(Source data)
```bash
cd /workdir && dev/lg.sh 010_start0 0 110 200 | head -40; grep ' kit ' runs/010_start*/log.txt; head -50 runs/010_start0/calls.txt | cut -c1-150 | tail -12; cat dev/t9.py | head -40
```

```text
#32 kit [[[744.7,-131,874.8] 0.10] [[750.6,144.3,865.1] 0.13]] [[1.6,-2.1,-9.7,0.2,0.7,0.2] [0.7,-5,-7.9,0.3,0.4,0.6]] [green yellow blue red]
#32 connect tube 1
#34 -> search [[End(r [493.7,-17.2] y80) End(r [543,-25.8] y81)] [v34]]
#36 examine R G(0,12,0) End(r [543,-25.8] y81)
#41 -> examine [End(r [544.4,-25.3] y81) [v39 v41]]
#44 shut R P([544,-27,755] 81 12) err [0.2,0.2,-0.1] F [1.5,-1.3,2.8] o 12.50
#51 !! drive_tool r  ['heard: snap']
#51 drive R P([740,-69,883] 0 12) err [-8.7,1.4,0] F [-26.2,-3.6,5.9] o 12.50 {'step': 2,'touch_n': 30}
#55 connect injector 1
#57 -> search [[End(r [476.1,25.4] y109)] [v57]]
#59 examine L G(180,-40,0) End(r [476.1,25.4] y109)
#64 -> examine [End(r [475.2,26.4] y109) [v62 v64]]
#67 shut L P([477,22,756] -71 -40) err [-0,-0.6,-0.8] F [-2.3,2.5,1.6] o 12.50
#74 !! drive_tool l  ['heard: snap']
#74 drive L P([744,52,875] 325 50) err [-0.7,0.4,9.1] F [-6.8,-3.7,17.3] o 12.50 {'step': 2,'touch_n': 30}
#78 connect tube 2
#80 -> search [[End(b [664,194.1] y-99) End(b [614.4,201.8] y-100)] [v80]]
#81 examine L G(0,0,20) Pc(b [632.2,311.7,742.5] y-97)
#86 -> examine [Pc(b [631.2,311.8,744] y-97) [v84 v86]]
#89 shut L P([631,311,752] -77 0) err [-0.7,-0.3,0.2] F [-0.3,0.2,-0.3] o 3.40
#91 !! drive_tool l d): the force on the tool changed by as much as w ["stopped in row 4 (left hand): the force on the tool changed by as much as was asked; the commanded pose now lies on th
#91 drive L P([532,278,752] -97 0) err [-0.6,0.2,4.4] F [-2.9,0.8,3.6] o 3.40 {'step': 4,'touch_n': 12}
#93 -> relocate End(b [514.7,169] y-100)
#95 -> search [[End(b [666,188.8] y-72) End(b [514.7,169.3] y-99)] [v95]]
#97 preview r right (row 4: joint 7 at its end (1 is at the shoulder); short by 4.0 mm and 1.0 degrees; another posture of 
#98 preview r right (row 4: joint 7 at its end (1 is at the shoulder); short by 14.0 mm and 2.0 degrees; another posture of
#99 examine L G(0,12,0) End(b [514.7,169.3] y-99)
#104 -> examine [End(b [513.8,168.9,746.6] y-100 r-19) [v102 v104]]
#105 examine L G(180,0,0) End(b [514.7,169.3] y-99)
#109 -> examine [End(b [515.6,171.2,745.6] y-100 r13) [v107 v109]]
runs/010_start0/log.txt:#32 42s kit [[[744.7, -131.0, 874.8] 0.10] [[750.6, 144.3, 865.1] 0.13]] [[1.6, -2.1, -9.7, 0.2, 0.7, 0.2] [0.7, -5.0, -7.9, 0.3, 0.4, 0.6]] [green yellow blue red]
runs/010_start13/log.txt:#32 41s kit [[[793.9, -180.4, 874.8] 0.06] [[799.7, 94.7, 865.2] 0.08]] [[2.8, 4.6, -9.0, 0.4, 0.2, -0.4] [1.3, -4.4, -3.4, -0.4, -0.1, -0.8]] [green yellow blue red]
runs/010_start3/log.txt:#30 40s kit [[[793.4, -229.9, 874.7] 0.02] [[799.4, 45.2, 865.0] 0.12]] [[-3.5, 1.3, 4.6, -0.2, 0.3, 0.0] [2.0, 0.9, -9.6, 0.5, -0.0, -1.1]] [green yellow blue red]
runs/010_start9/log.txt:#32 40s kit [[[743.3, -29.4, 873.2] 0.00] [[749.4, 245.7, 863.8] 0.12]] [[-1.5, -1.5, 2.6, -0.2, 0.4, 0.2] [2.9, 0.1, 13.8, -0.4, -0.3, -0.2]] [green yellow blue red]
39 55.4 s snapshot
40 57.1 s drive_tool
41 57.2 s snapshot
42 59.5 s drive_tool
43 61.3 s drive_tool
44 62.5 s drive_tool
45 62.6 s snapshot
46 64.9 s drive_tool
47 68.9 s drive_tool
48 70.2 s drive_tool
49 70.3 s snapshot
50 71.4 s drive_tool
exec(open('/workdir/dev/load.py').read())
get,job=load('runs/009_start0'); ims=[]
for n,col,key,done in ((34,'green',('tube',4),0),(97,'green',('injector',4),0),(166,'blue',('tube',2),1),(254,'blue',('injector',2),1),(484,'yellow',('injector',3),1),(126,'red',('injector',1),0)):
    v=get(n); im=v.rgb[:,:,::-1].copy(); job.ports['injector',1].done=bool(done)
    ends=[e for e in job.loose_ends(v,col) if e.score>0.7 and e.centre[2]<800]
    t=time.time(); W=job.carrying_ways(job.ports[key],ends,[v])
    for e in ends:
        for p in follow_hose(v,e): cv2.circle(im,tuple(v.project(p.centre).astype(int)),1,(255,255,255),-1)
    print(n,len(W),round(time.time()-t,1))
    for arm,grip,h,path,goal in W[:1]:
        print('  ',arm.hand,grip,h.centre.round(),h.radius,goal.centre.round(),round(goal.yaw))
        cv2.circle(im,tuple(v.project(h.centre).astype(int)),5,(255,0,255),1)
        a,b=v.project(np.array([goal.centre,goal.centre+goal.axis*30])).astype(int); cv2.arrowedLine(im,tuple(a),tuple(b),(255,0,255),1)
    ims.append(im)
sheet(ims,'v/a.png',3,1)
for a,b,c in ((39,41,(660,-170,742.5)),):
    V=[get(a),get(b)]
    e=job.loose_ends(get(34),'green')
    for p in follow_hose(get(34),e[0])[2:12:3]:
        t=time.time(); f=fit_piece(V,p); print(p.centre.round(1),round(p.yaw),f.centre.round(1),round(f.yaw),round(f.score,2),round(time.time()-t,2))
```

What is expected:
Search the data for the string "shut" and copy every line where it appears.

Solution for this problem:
#44 shut R P([544,-27,755] 81 12) err [0.2,0.2,-0.1] F [1.5,-1.3,2.8] o 12.50
#67 shut L P([477,22,756] -71 -40) err [-0,-0.6,-0.8] F [-2.3,2.5,1.6] o 12.50
#89 shut L P([631,311,752] -77 0) err [-0.7,-0.3,0.2] F [-0.3,0.2,-0.3] o 3.40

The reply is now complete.